Adverse effects associated with the use of Lamzede may include, but are not limited to, the following:

• hypersensitivity reactions including anaphylaxis
• nasopharyngitis
•  pyrexia
• headache
• arthralgia

The Lamzede drug label comes with a Black Box Warning for Hypersensitivity Reactions Including Anaphylaxis. Appropriate medical support measures, including cardiopulmonary resuscitation equipment, should be readily available. If a severe hypersensitivity reaction occurs, discontinue Lamzede immediately and initiate appropriate medical treatment.

Clinical Trial Results

The FDA approval of Lamzede was based on two clinical trials.

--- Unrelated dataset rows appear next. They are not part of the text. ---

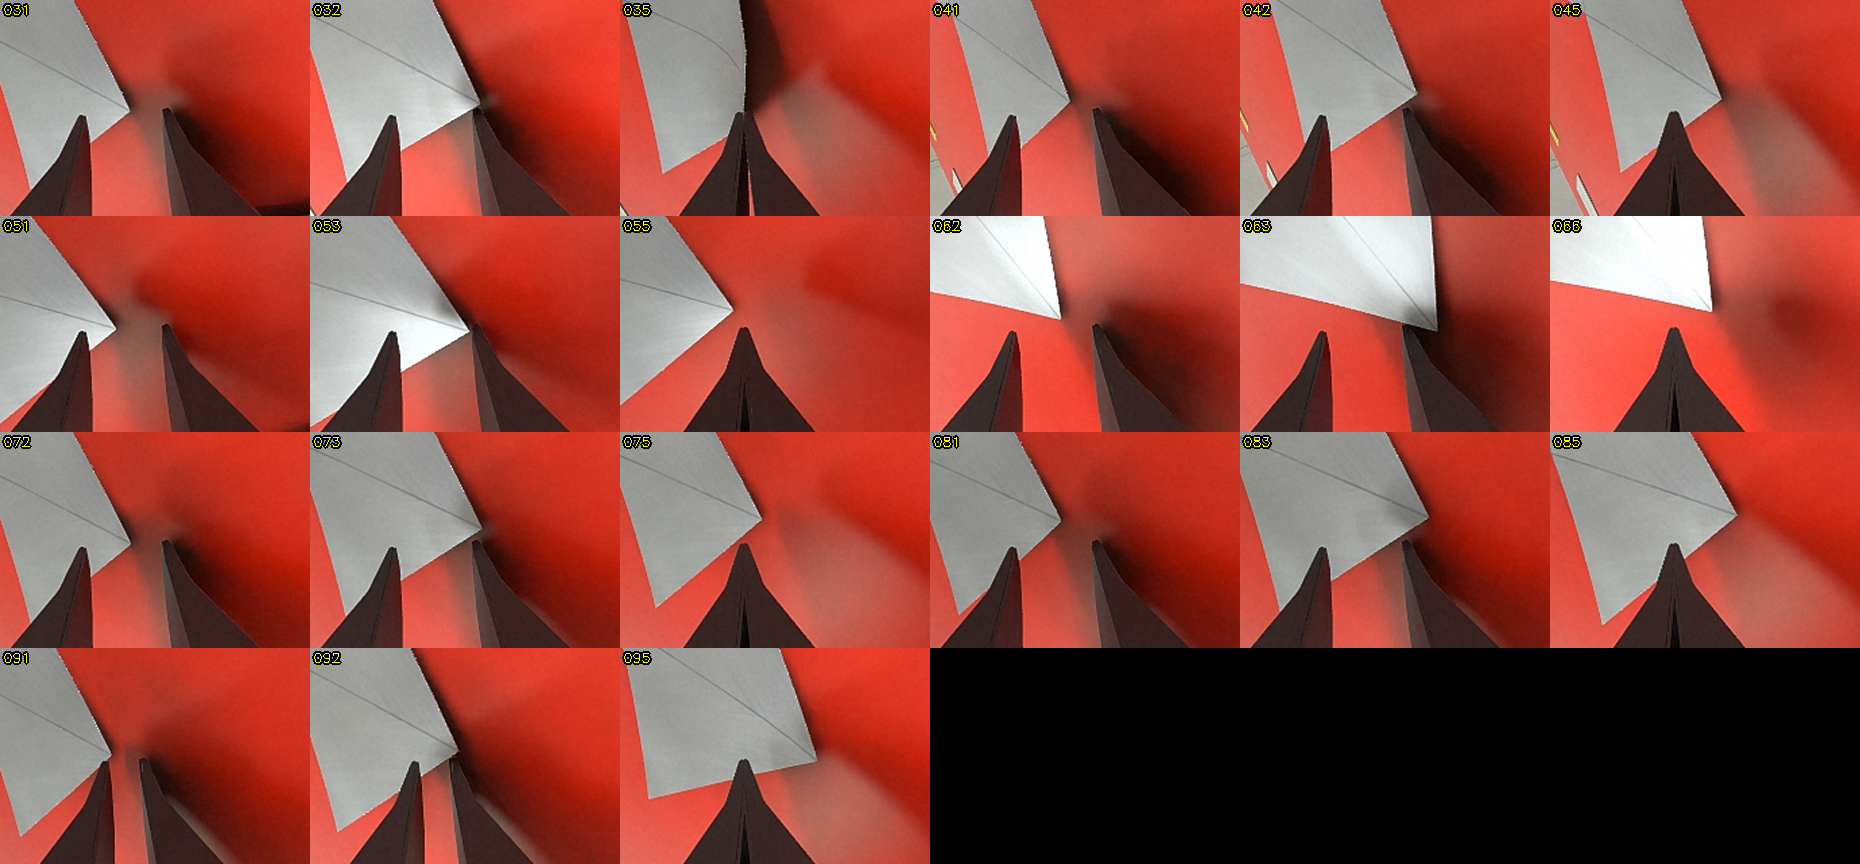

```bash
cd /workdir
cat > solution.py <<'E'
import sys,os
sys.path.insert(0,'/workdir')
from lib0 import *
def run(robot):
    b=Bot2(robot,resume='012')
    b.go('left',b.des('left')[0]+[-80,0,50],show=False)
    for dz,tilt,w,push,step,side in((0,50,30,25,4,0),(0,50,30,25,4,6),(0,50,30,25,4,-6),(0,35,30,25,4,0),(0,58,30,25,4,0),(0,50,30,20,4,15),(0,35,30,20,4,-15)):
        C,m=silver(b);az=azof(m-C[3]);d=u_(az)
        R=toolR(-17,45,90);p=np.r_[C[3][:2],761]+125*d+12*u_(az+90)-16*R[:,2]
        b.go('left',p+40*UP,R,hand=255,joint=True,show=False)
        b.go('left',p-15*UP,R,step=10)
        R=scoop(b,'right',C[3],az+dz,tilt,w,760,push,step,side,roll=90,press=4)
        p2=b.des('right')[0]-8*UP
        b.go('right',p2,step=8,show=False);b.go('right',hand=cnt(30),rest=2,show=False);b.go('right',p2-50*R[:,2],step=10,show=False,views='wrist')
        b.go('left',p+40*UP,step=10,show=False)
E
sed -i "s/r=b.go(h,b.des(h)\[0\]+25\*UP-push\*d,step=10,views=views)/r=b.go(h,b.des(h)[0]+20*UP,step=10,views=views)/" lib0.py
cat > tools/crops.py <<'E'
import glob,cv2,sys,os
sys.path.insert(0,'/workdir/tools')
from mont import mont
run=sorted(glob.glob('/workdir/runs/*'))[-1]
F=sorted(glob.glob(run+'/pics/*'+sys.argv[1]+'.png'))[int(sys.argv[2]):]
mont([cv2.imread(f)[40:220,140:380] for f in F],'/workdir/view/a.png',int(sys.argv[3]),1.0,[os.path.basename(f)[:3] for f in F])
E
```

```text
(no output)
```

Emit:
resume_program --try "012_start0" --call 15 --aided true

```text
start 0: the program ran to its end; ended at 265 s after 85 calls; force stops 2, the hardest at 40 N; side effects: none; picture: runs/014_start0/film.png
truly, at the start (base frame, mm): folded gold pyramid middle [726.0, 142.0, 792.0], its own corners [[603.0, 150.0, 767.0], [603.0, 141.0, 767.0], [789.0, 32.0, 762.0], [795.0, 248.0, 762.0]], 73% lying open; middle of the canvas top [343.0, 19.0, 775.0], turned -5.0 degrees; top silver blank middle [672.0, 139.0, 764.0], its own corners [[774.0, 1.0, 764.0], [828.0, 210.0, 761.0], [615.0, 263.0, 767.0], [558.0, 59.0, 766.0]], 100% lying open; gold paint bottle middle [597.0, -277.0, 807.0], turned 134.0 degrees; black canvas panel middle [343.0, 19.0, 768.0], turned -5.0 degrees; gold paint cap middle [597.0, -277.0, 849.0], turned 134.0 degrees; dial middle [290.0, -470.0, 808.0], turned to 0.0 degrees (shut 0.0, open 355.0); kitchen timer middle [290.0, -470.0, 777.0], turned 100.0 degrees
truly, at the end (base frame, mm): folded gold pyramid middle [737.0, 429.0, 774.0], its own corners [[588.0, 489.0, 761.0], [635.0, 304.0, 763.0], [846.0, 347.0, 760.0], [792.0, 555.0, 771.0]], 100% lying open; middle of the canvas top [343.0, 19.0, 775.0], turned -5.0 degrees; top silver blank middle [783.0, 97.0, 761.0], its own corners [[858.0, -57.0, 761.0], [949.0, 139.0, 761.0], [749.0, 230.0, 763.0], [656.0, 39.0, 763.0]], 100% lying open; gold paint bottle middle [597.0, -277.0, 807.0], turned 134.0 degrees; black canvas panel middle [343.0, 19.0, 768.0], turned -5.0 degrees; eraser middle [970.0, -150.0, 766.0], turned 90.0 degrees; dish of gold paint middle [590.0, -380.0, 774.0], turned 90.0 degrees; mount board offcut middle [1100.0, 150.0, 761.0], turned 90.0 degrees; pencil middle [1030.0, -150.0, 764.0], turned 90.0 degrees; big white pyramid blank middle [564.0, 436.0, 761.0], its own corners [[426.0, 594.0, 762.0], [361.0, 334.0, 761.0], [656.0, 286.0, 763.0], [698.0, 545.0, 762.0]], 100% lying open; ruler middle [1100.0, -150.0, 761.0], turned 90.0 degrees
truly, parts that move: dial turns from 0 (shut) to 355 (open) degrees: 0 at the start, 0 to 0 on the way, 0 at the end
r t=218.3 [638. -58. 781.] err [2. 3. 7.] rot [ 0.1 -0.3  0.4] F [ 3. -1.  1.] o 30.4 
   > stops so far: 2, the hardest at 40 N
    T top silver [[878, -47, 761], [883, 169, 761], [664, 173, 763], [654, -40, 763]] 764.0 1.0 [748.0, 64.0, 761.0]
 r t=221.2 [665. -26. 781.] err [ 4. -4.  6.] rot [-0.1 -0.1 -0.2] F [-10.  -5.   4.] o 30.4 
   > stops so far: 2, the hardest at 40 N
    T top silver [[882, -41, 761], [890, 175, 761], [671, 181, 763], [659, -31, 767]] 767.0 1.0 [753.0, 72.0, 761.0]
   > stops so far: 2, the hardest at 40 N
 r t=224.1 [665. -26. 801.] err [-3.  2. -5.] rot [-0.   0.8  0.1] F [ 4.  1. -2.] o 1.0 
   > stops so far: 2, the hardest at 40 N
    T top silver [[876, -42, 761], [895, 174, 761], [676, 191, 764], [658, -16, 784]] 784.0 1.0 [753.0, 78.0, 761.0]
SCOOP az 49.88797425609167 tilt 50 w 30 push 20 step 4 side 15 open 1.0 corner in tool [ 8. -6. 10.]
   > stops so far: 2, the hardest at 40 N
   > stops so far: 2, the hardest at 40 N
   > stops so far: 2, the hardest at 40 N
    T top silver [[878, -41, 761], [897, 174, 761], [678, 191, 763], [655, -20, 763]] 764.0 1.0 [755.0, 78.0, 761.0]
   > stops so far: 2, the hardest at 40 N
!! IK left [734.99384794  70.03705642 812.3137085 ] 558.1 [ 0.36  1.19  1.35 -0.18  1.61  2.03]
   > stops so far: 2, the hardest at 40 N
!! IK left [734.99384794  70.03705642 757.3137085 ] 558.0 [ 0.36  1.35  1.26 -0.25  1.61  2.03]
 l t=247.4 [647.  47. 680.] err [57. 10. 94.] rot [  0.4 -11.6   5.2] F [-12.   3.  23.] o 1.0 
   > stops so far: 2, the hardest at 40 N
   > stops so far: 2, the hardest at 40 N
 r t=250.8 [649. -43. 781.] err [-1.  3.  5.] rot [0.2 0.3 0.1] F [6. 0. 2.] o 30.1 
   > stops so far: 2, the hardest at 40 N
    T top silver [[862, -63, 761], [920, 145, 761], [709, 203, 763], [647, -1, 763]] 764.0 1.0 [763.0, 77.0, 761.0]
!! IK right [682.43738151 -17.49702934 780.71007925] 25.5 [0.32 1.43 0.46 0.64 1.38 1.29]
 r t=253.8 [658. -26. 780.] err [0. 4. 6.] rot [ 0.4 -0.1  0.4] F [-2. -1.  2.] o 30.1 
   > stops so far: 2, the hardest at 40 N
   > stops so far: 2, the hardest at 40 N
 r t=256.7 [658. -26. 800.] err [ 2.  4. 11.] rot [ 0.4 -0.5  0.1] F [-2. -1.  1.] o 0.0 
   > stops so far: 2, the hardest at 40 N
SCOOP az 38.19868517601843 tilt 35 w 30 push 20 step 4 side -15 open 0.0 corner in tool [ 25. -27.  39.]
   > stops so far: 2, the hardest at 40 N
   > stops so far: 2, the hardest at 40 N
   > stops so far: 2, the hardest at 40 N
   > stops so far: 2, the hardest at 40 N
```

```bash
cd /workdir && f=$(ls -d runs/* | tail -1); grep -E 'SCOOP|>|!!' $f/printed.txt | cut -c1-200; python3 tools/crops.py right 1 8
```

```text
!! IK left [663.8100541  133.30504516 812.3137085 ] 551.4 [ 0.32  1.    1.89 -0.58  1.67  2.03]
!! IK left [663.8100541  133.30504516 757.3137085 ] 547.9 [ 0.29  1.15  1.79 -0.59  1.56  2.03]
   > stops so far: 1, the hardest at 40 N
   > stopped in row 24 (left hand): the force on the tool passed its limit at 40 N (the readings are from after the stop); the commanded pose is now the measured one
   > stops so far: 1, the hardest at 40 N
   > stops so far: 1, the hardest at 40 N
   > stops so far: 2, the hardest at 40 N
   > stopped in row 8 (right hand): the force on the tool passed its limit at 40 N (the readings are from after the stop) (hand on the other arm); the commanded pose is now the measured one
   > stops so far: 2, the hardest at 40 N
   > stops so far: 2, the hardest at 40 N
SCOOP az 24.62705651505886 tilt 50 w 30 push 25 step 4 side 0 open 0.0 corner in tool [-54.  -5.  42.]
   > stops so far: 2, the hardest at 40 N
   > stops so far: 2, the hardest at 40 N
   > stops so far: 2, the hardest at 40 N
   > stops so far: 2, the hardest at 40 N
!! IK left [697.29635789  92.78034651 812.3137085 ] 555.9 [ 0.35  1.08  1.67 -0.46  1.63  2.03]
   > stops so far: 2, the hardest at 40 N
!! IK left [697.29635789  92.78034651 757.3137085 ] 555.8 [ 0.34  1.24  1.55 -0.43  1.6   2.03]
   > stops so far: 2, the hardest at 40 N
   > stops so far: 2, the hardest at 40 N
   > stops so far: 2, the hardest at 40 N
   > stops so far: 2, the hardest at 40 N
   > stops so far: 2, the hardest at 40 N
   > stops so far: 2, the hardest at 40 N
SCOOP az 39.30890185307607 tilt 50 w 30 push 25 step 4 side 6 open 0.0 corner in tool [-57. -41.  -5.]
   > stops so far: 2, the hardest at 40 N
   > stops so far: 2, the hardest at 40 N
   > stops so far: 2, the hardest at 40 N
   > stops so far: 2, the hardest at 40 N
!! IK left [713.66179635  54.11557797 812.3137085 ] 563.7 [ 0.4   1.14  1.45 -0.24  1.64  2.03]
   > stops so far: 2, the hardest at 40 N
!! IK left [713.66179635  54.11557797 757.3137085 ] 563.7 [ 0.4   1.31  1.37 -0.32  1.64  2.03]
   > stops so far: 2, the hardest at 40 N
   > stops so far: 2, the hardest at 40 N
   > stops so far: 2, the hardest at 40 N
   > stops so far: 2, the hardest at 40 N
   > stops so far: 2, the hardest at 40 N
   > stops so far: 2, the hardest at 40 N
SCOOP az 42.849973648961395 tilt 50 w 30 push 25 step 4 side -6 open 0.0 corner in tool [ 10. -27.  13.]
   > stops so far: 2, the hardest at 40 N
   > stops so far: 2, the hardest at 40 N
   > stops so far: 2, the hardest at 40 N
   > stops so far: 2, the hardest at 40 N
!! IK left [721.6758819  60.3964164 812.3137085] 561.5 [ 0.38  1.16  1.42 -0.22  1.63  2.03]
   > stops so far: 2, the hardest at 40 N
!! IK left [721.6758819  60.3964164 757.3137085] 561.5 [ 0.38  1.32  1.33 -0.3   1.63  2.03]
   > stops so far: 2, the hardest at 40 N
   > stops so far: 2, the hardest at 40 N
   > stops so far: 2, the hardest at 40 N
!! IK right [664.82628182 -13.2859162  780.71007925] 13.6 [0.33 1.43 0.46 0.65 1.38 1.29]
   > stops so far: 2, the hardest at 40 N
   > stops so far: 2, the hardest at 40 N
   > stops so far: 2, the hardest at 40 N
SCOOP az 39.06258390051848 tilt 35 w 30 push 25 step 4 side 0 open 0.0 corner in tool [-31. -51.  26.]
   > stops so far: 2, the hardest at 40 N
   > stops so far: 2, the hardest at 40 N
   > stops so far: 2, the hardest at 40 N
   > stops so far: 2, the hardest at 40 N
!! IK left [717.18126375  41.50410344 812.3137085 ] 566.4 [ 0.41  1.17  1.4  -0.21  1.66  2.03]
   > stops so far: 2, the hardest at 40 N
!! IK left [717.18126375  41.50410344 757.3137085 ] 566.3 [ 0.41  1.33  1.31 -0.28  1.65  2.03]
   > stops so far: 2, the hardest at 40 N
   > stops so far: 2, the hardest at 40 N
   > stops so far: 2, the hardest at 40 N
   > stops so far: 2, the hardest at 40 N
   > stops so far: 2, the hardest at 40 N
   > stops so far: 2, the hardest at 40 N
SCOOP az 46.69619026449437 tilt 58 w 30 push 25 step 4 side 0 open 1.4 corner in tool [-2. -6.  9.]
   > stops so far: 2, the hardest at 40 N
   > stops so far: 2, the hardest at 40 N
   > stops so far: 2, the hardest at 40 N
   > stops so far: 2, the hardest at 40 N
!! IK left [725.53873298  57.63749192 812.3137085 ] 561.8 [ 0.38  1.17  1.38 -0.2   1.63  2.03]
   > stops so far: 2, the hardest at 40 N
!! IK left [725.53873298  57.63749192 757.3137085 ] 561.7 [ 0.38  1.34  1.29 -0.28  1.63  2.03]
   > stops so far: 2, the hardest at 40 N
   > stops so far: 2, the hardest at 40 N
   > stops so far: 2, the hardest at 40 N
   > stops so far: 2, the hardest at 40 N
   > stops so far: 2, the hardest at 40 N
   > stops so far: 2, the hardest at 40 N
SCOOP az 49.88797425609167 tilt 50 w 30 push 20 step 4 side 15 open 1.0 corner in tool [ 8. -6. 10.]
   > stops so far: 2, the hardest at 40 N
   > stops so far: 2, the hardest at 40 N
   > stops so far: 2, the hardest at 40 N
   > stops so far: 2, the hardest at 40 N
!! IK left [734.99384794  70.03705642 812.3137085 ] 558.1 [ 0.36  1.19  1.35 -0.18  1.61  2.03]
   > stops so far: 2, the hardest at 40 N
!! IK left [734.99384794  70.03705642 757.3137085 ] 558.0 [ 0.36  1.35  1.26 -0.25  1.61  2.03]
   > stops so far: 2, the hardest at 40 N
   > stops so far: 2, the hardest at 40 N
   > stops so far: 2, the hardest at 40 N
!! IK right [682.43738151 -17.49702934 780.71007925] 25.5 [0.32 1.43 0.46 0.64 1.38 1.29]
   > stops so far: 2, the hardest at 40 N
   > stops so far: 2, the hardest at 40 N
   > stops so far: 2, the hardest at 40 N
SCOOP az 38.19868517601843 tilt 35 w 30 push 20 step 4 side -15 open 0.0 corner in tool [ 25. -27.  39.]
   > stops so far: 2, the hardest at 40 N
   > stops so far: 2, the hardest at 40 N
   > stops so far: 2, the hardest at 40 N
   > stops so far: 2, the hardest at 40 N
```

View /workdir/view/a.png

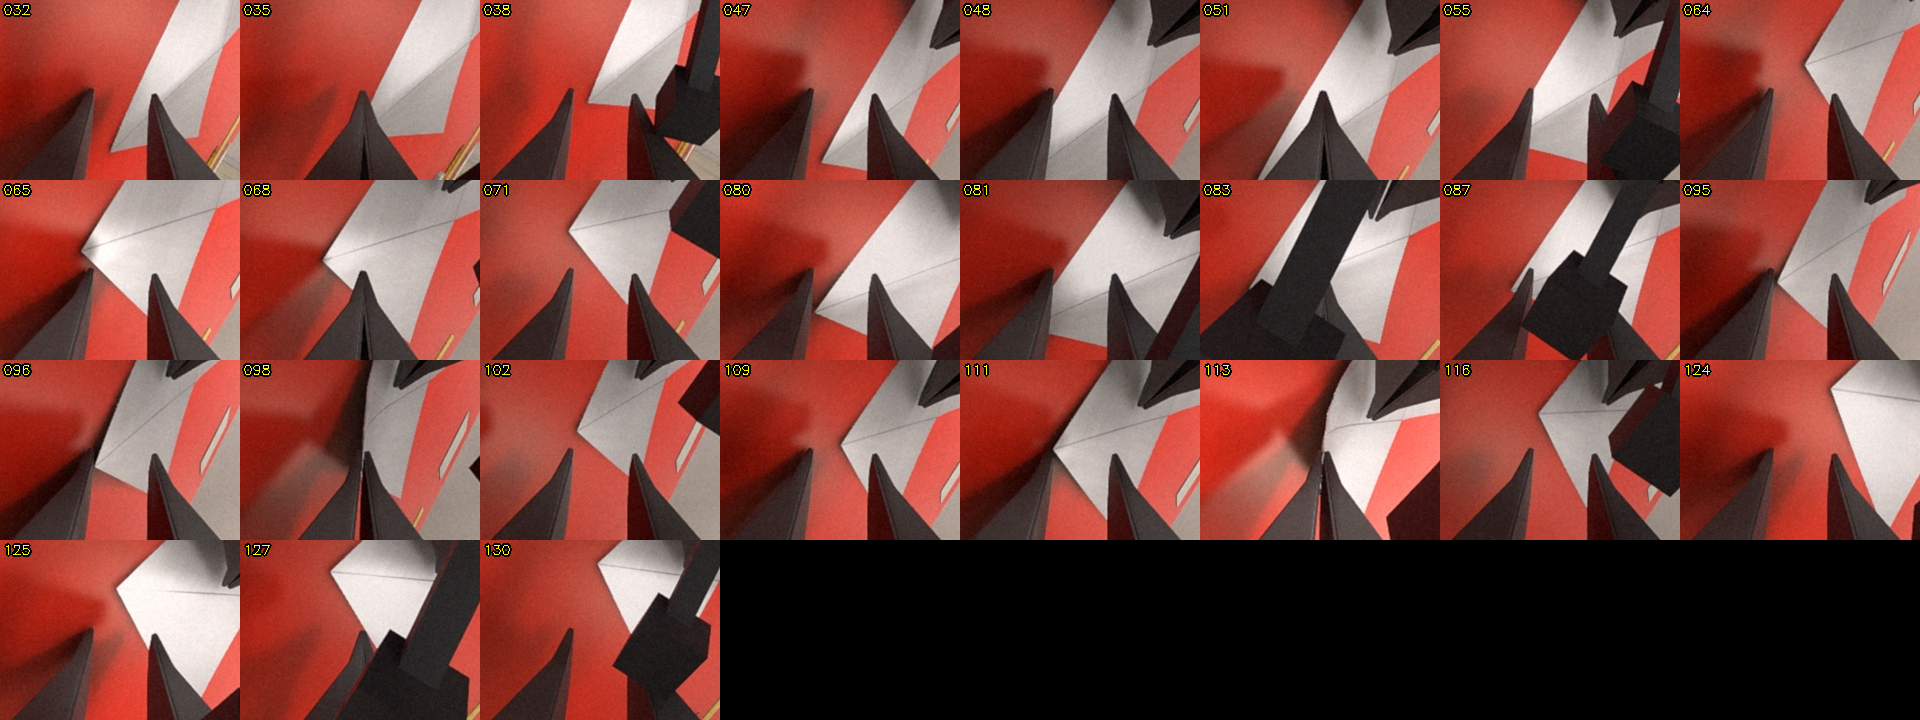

A multicenter, randomized, double-blinded, placebo-controlled, parallel group trial in adult and pediatric patients evaluated the efficacy of Lamzede over 52 weeks at a dose of 1 mg/kg given weekly as an intravenous infusion. A total of 25 patients were enrolled (14 males, 11 females), including 13 adult patients (age range: ≥18 to 35 years; mean: 25 years) and 12 pediatric patients (age range: ≥6 to <18 years; mean: 11 years); all patients were White. Ethnicity data were not collected. All patients had alphamannosidase activity below 11% of normal and in the range of 8 to 29 µmol/h/mg at baseline. All patients but one were naïve to Lamzede. Fifteen patients (8 adult and 7 pediatric) received Lamzede and 10 patients (5 adult and 5 pediatric) received placebo. All patients completed the trial. The efficacy results for the clinical endpoints assessed at 12 months, 3-minute stair climbing test (3MSCT), 6-minute walking test (6MWT) and forced vital capacity (FVC) (% predicted), favored the Lamzede group and were supported by a reduction in serum oligosaccharide concentration. 

A single arm trial assessed pediatric alpha-mannosidosis patients less than 6 years of age. All patients had alpha-mannosidase activity below 10% of normal at baseline. The trial enrolled five patients ranging from 3.7 to 5.9 years of age, with a mean age of 4.5 years. Four patients were White, race was not recorded for 1 patient; and 3 were male and 2 were female. Patients received Lamzede 1 mg/kg as intravenous infusion once weekly (4 patients for 24 months, 1 patient for 40 months). The mean (SD) absolute and percentage changes from Baseline for serum oligosaccharides at 24 months were -7.7 (4.27) μmol/L and -65.8% (23.1%) respectively.